5.8. Het standpunt van appellant dat de rechtbank heeft miskend dat het Uwv als organisatie één en ondeelbaar is en mitsdien één besluit had dienen af te gegeven omtrent de totale renteschade gaat er ten onrechte aan voorbij dat het Uwv belast is met de uitvoering van verschillende wetten en dat per wet – mede op basis van in die wet gegeven voorschriften – het recht van appellant dient te worden vastgesteld.

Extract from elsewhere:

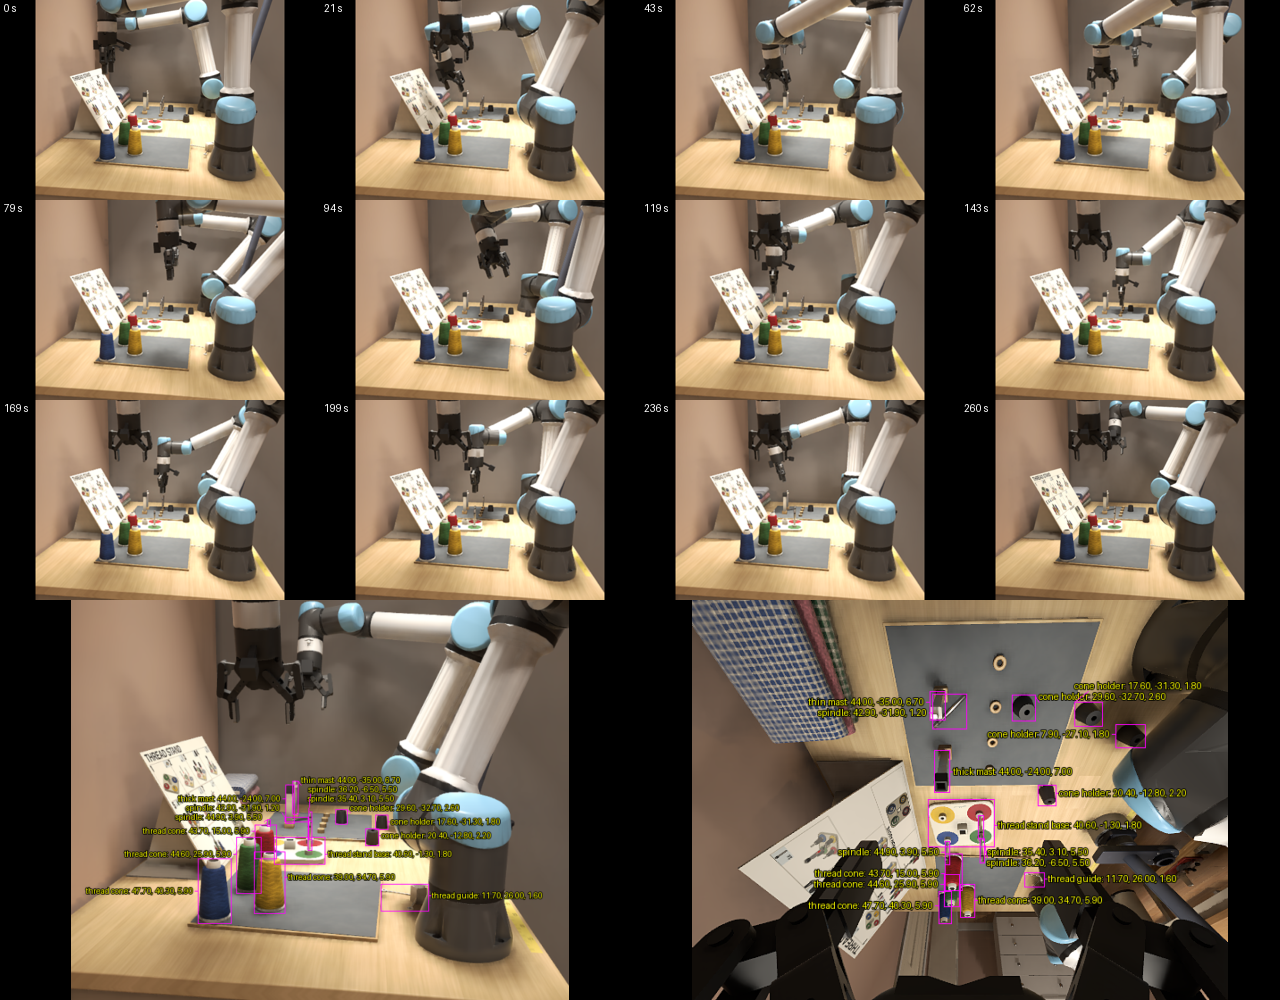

5.9. De Raad volgt appellant niet in zijn standpunt dat sprake is van overschrijding van de termijn als bedoeld in artikel 6 van het EVRM. Zoals de Raad in zijn uitspraak genoemd in 1.3 heeft vastgesteld is de termijn gemoeid met de juiste vaststelling van het recht op een WAO-uitkering overschreden en heeft vergoeding van schade plaatsgevonden.
5.10. De onderhavige procedure ziet op de vaststelling van de wettelijke rente in verband met de te laat betaalde WAO-uitkering. Er is sprake van een aparte van vorenbedoelde procedure te onderscheiden procedure. Vanaf de ontvangst van het bezwaarschrift van appellant bedoeld in 2.3 totdat de procedure met deze uitspraak is geëindigd zijn nog geen vier jaren verlopen. Van een overschrijding van de termijn van artikel 6 meerbedoeld is mitsdien geen sprake. De Raad verwijst naar zijn uitspraak van 29 oktober 2009, LJN BK3342, welke uitspraak ter zitting aan de orde is gesteld.
5.11. Het hoger beroep van appellant treft mitsdien geen doel. De aangevallen uitspraak dient te worden bevestigd.
5.12. Voor een proceskostenveroordeling zijn geen termen aanwezig.
De Centrale Raad van Beroep,
Bevestigt de aangevallen uitspraak.
Deze uitspraak is gedaan door J.W. Schuttel als voorzitter en J. Brand en J.P.M. Zeijen als leden, in tegenwoordigheid van R.L. Venneman als griffier. De beslissing is uitgesproken in het openbaar op 20 augustus 2010.